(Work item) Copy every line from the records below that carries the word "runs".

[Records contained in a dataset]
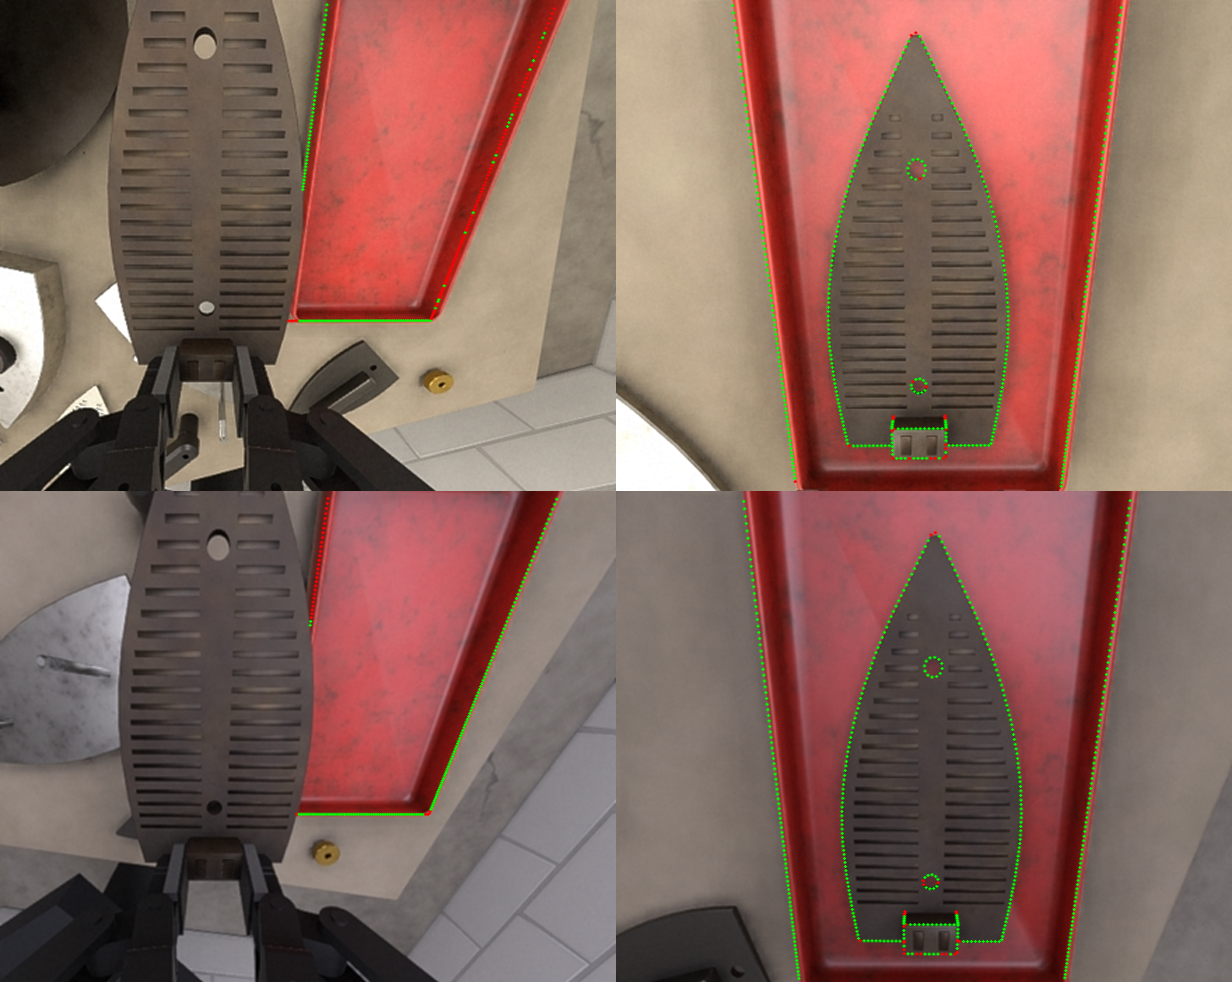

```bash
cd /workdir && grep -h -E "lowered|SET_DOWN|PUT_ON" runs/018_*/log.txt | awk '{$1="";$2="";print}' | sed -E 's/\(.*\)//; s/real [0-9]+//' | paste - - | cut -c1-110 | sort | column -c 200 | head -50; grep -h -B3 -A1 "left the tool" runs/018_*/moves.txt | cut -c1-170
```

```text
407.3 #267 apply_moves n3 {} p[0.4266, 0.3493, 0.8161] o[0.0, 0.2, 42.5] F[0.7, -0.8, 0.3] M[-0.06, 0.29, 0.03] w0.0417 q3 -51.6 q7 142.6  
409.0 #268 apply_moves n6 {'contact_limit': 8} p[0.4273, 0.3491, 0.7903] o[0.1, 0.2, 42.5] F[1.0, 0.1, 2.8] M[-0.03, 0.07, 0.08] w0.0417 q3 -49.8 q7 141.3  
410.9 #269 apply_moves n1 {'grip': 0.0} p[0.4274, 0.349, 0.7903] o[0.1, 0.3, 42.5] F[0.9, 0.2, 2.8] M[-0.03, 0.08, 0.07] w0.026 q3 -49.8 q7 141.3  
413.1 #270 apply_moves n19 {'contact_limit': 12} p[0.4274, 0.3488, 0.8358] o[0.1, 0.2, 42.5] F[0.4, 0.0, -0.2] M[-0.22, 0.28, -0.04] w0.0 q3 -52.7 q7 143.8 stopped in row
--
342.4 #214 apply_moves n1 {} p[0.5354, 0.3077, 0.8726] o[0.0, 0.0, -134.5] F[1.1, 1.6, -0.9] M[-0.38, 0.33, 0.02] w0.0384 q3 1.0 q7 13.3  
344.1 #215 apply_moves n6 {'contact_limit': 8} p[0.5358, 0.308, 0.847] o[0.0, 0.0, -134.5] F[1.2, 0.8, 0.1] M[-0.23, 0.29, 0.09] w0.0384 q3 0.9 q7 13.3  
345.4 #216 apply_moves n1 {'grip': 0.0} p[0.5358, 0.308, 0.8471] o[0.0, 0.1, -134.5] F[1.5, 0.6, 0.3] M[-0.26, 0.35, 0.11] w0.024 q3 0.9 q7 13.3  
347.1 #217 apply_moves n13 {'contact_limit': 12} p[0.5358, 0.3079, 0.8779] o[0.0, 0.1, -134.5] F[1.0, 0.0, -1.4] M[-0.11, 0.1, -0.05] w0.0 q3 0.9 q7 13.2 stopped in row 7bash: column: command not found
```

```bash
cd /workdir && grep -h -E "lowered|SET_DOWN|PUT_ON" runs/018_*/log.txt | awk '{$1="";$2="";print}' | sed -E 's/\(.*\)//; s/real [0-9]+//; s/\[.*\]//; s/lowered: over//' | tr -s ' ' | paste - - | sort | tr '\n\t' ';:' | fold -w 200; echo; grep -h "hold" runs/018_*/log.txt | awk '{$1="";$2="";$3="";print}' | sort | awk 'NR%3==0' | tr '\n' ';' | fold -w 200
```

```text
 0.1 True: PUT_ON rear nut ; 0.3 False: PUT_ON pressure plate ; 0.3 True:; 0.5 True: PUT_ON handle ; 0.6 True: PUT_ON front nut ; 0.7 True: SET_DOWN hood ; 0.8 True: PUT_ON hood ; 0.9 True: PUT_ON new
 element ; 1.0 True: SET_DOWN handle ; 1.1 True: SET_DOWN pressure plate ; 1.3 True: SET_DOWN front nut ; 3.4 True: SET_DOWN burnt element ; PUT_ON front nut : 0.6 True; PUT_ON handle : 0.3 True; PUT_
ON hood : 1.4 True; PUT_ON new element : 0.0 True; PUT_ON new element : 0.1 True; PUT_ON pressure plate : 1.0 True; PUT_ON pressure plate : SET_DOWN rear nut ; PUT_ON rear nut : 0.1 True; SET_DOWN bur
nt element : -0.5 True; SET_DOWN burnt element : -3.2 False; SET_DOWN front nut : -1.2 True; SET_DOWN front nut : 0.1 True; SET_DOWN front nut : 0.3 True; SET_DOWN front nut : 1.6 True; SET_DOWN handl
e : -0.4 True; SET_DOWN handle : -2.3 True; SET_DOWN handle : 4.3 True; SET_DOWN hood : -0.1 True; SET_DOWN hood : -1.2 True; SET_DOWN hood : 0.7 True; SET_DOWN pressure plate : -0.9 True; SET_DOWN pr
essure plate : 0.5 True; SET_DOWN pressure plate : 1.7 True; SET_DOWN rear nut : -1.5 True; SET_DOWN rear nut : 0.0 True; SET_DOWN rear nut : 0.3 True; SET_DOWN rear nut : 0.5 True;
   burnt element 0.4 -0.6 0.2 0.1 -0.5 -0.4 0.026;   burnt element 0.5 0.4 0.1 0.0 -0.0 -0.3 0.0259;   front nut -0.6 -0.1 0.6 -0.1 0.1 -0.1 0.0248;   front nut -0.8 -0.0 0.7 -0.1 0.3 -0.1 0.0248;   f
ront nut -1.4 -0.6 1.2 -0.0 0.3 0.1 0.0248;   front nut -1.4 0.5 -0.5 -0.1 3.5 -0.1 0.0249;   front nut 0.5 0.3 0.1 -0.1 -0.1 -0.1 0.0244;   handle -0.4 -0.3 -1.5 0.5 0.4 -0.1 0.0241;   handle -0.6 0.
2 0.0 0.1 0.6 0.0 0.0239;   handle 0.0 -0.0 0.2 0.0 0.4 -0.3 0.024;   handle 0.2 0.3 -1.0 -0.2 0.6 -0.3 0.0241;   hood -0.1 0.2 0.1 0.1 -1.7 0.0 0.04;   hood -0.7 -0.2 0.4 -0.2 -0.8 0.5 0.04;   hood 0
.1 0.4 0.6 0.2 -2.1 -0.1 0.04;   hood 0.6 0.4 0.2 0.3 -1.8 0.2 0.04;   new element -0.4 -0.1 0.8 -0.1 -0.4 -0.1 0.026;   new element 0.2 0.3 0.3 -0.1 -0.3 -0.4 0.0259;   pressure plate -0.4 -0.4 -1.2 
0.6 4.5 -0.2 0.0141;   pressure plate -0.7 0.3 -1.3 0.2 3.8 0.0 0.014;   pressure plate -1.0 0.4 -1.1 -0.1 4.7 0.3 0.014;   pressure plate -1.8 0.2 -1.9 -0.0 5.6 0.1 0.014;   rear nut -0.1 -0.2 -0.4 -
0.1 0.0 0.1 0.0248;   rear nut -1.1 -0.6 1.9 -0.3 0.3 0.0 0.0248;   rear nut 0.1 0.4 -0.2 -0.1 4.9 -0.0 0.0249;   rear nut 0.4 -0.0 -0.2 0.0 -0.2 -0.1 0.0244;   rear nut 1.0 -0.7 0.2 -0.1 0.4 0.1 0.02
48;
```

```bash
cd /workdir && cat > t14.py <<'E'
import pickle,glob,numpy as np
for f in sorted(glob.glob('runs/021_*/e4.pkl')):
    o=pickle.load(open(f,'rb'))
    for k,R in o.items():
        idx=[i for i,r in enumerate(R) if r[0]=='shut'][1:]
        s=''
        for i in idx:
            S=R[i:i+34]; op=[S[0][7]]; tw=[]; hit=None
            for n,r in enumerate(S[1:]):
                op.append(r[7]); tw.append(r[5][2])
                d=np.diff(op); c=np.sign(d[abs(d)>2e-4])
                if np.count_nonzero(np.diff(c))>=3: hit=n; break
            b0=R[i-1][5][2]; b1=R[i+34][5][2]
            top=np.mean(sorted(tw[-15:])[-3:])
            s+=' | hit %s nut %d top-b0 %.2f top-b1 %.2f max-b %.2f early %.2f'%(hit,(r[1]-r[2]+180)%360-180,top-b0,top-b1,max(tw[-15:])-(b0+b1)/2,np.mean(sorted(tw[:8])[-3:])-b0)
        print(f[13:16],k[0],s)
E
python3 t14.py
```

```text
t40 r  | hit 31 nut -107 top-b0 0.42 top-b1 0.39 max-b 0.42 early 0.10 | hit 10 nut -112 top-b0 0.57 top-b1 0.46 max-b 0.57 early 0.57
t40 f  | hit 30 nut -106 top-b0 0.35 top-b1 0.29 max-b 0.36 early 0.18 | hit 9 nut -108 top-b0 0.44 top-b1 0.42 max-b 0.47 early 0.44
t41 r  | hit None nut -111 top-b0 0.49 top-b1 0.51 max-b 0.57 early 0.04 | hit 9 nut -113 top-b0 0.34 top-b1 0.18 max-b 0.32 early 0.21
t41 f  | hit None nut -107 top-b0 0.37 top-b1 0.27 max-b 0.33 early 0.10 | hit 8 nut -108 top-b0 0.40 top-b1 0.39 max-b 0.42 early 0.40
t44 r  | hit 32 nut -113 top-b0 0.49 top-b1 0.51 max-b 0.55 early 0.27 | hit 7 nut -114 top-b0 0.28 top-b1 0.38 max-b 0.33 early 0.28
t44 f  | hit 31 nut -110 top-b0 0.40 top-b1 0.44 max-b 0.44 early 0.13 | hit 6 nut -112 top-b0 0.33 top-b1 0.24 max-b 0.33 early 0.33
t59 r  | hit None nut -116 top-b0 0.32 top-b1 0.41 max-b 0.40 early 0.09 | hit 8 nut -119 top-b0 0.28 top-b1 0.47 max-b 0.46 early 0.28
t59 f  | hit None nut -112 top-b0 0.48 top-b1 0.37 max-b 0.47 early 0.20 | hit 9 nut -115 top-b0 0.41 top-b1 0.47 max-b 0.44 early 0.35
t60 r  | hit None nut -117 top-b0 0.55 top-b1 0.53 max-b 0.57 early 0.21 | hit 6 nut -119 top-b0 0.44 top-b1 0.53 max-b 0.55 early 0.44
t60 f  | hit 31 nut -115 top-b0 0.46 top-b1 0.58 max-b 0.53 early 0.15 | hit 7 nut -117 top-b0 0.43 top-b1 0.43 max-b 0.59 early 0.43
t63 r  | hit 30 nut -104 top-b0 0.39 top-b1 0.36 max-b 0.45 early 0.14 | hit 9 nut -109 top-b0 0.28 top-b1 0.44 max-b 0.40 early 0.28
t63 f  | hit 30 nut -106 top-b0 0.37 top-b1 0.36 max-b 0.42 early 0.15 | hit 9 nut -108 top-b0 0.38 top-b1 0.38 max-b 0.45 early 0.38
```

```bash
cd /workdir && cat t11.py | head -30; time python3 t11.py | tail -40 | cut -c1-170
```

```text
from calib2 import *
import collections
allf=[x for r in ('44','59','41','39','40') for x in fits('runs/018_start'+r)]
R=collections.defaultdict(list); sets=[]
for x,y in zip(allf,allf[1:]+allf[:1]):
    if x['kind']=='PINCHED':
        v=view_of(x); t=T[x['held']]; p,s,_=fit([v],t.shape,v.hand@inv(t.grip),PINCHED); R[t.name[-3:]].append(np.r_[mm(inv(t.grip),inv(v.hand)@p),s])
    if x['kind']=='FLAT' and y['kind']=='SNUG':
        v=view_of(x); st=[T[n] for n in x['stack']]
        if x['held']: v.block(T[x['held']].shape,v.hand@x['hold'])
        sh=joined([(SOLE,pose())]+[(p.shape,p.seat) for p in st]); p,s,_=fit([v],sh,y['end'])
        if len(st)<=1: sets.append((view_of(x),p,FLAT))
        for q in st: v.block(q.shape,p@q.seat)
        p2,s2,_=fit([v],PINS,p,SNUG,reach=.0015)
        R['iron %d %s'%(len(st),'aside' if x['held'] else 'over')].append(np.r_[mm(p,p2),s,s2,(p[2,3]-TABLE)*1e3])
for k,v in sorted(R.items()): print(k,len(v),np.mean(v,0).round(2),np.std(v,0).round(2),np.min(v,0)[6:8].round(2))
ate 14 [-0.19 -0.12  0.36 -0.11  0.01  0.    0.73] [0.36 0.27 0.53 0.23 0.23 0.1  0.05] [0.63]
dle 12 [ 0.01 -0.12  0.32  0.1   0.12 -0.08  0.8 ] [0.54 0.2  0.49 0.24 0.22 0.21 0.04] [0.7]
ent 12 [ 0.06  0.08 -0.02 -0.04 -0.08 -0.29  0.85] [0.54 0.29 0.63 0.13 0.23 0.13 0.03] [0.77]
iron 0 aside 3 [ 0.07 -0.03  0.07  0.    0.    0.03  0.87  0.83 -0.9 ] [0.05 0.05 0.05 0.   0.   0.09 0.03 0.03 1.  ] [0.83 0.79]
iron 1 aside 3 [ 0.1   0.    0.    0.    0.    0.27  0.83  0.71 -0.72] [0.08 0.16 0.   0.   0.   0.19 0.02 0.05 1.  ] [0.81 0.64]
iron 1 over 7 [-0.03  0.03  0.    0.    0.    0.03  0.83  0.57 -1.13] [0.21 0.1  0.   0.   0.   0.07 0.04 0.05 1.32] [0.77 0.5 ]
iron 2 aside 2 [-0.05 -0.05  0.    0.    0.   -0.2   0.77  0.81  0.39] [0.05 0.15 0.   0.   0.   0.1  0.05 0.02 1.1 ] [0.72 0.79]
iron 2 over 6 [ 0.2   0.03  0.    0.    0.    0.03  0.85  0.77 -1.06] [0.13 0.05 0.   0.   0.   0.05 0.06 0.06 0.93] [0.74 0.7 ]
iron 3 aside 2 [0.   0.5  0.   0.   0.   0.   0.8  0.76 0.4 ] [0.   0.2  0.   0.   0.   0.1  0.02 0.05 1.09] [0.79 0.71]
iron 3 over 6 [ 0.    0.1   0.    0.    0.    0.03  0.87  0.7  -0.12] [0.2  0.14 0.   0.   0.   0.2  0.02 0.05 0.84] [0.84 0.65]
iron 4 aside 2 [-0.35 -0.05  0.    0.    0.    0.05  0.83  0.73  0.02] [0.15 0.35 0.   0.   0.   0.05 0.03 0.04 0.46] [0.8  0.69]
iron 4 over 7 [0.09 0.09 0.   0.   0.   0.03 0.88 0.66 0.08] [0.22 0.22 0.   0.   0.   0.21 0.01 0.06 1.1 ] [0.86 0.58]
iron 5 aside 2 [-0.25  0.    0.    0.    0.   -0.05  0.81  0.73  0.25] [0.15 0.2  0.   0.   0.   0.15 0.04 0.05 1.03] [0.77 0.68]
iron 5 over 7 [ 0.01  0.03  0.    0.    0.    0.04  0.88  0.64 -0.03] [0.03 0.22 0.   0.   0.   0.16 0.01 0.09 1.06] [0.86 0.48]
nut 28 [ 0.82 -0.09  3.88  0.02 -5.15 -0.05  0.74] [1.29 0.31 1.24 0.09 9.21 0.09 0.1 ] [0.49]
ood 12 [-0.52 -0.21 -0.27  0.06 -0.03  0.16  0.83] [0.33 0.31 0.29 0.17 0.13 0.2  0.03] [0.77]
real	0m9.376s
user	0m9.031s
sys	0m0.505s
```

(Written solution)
cd /workdir && grep -h -E "lowered|SET_DOWN|PUT_ON" runs/018_*/log.txt | awk '{$1="";$2="";print}' | sed -E 's/\(.*\)//; s/real [0-9]+//' | paste - - | cut -c1-110 | sort | column -c 200 | head -50; grep -h -B3 -A1 "left the tool" runs/018_*/moves.txt | cut -c1-170
cd /workdir && grep -h -E "lowered|SET_DOWN|PUT_ON" runs/018_*/log.txt | awk '{$1="";$2="";print}' | sed -E 's/\(.*\)//; s/real [0-9]+//; s/\[.*\]//; s/lowered: over//' | tr -s ' ' | paste - - | sort | tr '\n\t' ';:' | fold -w 200; echo; grep -h "hold" runs/018_*/log.txt | awk '{$1="";$2="";$3="";print}' | sort | awk 'NR%3==0' | tr '\n' ';' | fold -w 200
for f in sorted(glob.glob('runs/021_*/e4.pkl')):
allf=[x for r in ('44','59','41','39','40') for x in fits('runs/018_start'+r)]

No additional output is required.